Well, I'm really glad you asked that. I consider myself to be a fairly intelligent person, and that makes me able to see the error of my ways. It also makes me able to help my kids as they grow up. I can teach them how to live life without regrets. At least not the type of regret that I have. I can teach them to go for things, to put themselves out there. I can teach them that it's okay to be afraid, but not to let that fear paralyze you. I can also teach them that It's never too late to fix old regrets. I can do that by finding a way to get back into school and finish the degree that I have always dreamed of having. If I can show them it will go a lot father than just telling them. That is one of my new goals in life. To get my college degree so that I can tell my kids that it's never too late to chase your dreams.

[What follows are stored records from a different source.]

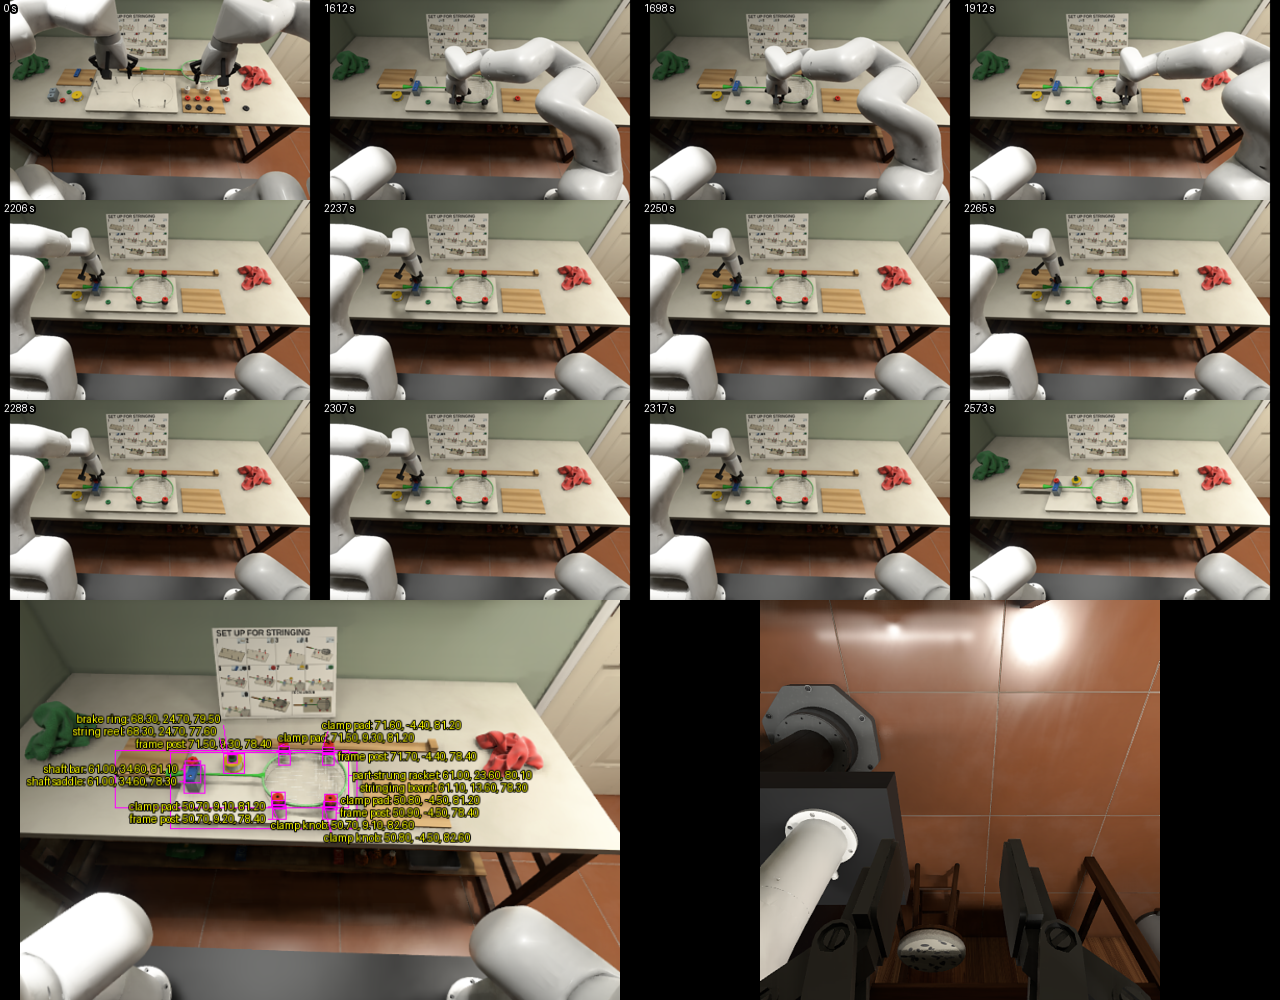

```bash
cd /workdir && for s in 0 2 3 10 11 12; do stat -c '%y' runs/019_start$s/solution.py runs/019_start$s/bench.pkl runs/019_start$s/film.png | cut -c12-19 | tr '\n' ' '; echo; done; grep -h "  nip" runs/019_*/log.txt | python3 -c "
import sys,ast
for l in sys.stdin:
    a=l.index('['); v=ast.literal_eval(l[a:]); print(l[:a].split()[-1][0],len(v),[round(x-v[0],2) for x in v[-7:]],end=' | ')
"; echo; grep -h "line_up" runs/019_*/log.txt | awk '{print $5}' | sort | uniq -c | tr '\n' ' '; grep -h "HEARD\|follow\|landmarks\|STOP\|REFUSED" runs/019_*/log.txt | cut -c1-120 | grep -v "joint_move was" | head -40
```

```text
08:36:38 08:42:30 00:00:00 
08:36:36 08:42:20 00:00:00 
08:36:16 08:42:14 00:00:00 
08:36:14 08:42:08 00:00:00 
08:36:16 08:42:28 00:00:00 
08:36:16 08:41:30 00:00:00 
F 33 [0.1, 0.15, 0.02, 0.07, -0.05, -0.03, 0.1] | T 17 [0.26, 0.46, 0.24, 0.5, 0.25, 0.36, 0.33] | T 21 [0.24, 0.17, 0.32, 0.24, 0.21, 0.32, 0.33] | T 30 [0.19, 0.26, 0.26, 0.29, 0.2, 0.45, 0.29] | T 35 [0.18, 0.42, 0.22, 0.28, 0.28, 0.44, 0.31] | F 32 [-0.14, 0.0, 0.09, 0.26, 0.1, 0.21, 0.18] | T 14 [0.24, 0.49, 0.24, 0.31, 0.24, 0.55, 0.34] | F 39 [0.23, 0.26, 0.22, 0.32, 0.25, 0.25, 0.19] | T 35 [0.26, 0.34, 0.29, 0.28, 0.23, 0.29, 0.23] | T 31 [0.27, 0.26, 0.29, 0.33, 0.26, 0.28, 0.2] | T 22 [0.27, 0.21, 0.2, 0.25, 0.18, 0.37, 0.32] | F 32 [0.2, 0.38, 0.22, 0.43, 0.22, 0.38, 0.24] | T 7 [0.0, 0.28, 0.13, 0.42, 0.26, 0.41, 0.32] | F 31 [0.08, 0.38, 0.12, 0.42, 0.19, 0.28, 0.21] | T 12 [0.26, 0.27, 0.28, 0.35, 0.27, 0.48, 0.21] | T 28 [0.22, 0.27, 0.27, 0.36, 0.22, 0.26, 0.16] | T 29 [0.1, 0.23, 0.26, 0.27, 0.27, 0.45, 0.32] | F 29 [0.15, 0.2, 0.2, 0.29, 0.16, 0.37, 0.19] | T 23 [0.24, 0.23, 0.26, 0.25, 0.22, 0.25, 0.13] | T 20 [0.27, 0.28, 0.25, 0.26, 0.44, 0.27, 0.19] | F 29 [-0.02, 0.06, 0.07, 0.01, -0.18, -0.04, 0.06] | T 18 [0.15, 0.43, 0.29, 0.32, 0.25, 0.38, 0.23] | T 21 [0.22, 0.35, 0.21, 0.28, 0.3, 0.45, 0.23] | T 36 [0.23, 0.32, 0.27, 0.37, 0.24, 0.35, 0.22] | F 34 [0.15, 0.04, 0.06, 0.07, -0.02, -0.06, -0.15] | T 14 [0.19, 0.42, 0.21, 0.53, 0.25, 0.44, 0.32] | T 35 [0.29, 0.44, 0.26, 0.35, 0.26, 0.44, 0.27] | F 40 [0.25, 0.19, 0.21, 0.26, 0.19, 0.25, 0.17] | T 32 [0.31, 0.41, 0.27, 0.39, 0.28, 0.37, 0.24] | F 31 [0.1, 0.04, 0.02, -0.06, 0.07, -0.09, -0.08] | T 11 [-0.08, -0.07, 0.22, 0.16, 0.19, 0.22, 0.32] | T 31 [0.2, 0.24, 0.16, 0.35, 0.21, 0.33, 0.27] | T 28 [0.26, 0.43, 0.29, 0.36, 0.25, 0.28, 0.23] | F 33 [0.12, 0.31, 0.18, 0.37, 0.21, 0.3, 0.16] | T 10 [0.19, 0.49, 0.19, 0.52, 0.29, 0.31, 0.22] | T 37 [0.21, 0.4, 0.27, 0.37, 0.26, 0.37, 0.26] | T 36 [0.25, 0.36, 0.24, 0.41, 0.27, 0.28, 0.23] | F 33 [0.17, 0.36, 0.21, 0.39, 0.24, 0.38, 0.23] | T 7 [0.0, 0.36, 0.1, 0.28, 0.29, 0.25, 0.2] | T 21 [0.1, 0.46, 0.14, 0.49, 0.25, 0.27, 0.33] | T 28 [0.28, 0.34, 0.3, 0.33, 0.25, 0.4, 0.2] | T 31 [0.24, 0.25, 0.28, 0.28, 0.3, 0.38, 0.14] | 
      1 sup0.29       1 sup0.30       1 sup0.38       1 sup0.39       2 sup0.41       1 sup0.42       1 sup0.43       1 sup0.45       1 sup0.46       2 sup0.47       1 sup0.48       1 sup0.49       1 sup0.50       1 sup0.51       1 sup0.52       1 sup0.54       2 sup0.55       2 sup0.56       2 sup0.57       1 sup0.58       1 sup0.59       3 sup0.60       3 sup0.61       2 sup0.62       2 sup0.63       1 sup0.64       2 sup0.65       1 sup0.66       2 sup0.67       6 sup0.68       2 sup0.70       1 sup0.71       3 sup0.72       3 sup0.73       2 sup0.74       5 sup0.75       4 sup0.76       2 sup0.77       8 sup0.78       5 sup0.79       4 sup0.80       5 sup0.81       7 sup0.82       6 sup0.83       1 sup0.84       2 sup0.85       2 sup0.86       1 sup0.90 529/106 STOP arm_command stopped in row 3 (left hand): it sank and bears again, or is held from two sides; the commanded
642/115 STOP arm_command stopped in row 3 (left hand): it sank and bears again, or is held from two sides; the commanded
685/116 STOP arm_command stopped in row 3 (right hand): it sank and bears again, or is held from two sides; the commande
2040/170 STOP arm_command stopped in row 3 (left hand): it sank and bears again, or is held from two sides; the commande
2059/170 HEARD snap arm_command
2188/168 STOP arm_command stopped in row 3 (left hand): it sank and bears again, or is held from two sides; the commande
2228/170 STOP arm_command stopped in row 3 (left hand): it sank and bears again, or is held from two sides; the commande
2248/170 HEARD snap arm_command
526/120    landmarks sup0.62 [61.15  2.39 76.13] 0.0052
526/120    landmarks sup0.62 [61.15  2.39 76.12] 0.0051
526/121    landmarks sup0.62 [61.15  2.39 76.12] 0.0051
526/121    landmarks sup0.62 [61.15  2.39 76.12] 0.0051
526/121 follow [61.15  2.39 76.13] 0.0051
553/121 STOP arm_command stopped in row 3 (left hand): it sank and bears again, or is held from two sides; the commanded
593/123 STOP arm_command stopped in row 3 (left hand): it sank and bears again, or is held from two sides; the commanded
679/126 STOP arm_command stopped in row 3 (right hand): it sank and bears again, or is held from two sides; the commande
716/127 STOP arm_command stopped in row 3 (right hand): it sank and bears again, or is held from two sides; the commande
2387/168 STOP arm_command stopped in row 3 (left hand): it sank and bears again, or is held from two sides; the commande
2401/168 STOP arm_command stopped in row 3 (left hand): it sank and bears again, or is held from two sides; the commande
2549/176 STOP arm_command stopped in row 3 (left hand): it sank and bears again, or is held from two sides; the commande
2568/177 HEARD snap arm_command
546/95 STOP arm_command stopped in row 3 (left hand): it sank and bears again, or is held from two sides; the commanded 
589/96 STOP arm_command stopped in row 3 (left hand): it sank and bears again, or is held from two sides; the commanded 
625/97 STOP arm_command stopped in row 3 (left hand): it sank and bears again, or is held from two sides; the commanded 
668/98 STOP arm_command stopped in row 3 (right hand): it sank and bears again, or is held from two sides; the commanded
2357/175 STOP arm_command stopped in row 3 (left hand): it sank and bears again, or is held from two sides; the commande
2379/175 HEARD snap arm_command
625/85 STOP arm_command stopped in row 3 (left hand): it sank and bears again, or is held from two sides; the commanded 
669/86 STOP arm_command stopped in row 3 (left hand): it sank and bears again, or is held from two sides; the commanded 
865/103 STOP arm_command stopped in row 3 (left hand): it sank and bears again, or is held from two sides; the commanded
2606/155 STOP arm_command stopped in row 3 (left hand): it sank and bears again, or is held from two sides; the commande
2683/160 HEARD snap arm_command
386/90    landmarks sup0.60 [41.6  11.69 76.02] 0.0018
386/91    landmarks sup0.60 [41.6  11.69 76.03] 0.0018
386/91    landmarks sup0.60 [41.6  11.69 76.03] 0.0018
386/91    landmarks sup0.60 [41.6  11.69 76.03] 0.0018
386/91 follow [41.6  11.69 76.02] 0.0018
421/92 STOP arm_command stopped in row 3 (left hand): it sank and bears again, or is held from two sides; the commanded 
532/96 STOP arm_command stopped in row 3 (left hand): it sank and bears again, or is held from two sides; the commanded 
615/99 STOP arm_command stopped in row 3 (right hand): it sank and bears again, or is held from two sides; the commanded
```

Life can change in an instant.
A lot of this thankfulness and regret thinking has been brought on by the recent holiday. However, a lot has been brought on by an article in Sports Illustrated that I read recently. In the November 29, 2010 issue there is an article about a young lady that really touched me. I put a link to it here in case you wanted to check it out. It was written by Chris Ballard about Jill Costello, a coxswain for the Cal crew team. I really know nothing about crew other than they row a boat. So, next to nothing. Well this young lady eventually passed away from lung cancer even though she had never smoked in her life. It started with some abdominal discomfort and then just got worse from there.  "Jill had gone from being a carefree college student to being told she probably had nine months to live." Well reading this just made me really realize even more fully that we are here for such a short time, and it can be taken from us in an instant. It made me go back to the issue of regret. I don't want to be told tomorrow that I have nine months to live and know that I never gave my full effort to accomplishing the things I've always wanted to in life. More importantly, I want my kids to not have any real regrets. I want them to live life without fear of regret. I want them to be happy and know that they always gave their best effort at what they are trying to do.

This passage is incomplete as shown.